Her yıl 1 Ekim Dünya Yaşlılar Günü dolayısı ile yaşlılarımızı hatırlıyor ve onları ziyaret ediyoruz.
Onlara hayatı kolaylaştırmaya çalışıyoruz. Yaşlı kimseler için en acı his terk edilme duygusudur.
Bakıma muhtaç insanlar dahi yakınlarının arada bir de olsa kendilerini arayıp sormalarını, ziyaret etmelerini ve yaşamlarımızdan haberler getirmemizi beklerler. Bunu onlara çok görmemeliyiz.
Yaşlılara ziyarete en yakınlarımızdan başlamak gerekir. Kendi büyüklerini ihmal edip hal hatır sormaya başkalarından başlamak düpedüz riyakârlıktır.
Önce en yakınlarımızdan başlamalı daha sonra en uzağa doğru saygı, minnet ve şefkatimizi içtenlikle göstermeliyiz.
Unutmayalım ki! Yaşlıların sosyalleşmesi en az gençler kadar önemlidir. Onlar buna önem verir ve ihtiyaç duyarlar.

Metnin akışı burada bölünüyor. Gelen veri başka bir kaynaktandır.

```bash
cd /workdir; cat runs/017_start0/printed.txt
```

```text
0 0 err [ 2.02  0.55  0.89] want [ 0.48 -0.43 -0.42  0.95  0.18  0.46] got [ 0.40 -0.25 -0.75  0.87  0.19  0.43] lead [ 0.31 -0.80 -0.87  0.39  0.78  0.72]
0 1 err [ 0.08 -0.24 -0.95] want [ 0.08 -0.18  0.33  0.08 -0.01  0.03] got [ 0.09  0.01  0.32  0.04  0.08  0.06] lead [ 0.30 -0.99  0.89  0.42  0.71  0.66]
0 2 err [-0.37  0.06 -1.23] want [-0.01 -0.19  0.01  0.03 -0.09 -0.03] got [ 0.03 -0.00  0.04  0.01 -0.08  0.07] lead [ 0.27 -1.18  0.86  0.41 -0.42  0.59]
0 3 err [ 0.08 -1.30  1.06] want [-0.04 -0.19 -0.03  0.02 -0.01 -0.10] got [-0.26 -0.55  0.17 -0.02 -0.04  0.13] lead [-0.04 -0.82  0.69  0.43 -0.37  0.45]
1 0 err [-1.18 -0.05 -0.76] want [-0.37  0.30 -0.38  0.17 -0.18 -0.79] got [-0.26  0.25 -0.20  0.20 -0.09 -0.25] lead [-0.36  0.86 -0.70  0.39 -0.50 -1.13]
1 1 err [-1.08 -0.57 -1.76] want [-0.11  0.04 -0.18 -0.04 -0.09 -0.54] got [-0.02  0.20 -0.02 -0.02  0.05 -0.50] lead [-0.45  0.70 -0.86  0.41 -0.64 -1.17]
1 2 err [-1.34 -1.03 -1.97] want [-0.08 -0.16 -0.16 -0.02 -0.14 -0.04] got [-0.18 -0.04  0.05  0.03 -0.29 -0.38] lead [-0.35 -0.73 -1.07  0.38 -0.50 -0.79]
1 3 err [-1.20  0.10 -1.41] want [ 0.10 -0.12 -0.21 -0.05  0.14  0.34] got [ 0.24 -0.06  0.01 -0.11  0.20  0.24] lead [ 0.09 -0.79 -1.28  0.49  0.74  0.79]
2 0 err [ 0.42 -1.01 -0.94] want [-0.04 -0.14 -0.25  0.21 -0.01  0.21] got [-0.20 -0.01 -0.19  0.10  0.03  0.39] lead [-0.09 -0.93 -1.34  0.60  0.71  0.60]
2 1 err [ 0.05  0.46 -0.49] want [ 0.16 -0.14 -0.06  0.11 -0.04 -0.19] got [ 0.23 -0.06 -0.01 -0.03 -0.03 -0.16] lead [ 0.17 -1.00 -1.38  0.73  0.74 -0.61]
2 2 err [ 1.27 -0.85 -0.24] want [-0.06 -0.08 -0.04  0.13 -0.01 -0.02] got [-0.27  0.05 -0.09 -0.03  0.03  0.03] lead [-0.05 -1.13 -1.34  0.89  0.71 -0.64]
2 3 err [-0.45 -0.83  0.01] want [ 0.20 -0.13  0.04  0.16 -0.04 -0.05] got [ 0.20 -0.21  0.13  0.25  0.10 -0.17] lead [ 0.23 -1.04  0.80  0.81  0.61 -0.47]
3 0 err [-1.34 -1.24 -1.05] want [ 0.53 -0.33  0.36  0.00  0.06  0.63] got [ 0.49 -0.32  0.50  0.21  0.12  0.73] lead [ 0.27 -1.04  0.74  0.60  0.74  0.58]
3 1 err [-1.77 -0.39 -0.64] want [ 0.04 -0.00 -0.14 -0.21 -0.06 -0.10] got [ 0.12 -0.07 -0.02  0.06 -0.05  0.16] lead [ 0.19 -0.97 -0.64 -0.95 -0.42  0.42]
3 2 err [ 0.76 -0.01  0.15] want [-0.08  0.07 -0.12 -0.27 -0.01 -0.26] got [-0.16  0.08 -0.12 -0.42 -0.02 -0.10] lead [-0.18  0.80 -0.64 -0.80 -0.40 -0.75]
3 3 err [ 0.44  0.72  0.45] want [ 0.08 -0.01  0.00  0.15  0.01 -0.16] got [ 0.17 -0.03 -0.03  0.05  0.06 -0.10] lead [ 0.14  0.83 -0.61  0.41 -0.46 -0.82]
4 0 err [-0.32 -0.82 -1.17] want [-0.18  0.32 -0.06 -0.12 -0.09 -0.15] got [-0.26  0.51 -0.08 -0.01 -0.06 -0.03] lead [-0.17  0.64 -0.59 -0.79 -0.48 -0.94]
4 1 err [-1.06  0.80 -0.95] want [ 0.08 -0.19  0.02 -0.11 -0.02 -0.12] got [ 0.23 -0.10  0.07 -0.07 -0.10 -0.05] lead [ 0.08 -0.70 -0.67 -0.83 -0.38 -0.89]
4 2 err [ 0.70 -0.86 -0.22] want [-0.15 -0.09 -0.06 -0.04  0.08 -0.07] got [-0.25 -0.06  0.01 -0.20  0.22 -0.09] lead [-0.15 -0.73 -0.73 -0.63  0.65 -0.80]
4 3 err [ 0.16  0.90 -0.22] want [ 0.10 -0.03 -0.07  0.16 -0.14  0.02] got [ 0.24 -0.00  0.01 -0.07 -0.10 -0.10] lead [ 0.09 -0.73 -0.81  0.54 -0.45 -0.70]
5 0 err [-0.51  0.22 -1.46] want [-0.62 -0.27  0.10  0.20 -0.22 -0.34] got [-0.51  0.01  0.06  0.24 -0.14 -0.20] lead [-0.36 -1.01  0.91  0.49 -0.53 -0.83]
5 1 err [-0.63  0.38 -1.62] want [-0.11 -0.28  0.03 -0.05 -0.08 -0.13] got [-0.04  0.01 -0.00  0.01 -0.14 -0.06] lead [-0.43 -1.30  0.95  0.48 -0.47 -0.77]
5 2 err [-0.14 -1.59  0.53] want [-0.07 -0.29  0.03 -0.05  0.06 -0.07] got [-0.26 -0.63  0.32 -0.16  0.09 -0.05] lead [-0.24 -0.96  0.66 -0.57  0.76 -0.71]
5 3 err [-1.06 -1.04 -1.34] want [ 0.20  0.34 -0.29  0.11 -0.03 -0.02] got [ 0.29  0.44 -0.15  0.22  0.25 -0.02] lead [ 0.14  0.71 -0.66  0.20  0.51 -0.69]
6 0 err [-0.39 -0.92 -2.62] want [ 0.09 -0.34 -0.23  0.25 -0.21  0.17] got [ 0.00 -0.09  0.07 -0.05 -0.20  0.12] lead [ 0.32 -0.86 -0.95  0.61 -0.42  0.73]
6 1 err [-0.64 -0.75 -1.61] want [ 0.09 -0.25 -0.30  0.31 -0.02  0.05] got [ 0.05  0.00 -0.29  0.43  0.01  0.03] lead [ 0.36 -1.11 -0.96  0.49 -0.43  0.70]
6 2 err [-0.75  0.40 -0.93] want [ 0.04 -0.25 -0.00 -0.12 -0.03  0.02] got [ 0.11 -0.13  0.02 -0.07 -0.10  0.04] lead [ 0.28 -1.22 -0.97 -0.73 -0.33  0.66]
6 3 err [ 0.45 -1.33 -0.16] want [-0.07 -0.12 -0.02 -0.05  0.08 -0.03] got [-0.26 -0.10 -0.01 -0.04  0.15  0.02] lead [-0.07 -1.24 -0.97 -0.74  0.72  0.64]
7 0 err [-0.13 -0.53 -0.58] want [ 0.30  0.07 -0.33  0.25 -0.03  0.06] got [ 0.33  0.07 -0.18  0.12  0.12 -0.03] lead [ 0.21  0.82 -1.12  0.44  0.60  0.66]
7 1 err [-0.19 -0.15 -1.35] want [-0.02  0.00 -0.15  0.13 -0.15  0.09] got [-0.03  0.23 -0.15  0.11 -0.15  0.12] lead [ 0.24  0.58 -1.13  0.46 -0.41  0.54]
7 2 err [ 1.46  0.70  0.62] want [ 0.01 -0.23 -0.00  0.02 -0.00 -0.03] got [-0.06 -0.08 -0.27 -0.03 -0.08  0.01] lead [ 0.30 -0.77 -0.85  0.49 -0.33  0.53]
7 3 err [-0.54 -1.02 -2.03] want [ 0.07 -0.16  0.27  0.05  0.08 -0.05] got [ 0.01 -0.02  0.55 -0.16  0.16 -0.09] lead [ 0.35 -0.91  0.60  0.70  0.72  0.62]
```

Günümüzde birçok belediye yaşlılardan taşıma ücreti almamakta veya indirimli tarife uygulamaktadır. Ama unutmamak gerekir ki onlar en çok gençlerin kendilerini ziyaret etmelerini isterler.
Bizim ülkemizde mevcut insan hakları ve temel özgürlükler yaşlılara tanınmıyor. Yaşlılar güven içinde yaşlanma koşullarında uzak. Yaşlılık dönemi gelirken küresel ve ülkesel düzeyde sürdürülecek mücadelenin yanında bireysel düzeyde önlemler almak da gerekir.
Toplumun ekonomik, politik ve sosyal yaşamlarına tam ve etkili olarak katılmadıklarından yaşam boyu öğrenme, toplum olanaklarına erişme fırsatları sınırlı.
Yaşlılar her türlü şiddet ve ayrımcılığa maruz kalıyor. Kuşaklar arası dayanışma az. Hak ettikleri saygıyı göremiyor. Sağlık hizmetleri destek ve sosyal koruma düzeyi yetersiz. Yaşlılar örgütlü olmadığından seslerini duyuramıyor.
Yaşlılar bilgi ve becerilerini arttırma, teknolojiden yararlanma olanağından yoksun. O yaştaki insanların üretken ve başarılı olabileceği. Hayat enerjilerinin olduğu, kendilerine keyif veren şeylerin peşinde koşabileceği, kalabilen hayatı yakalama mücadelesi verdiği, o zamana dek hayatın içinde bulamadıklarını hala bulabilme umudunu taşıdığı. Eskiden verdiklerinin bir kısmını tahsil etmeye çalıştığı, geçmişten yorulup yıpranarak elde ettiklerinin tadını artık çıkartmak istediği, bazı hatalarını düzeltmeye çalıştığı. Yaşayabilecekleri sürenin yaşadıkları süreden daha az olduğundan hareketle keşfetmekte geciktiklerini telafi etmeye çalıştığı, vb. göz ardı ediliyor.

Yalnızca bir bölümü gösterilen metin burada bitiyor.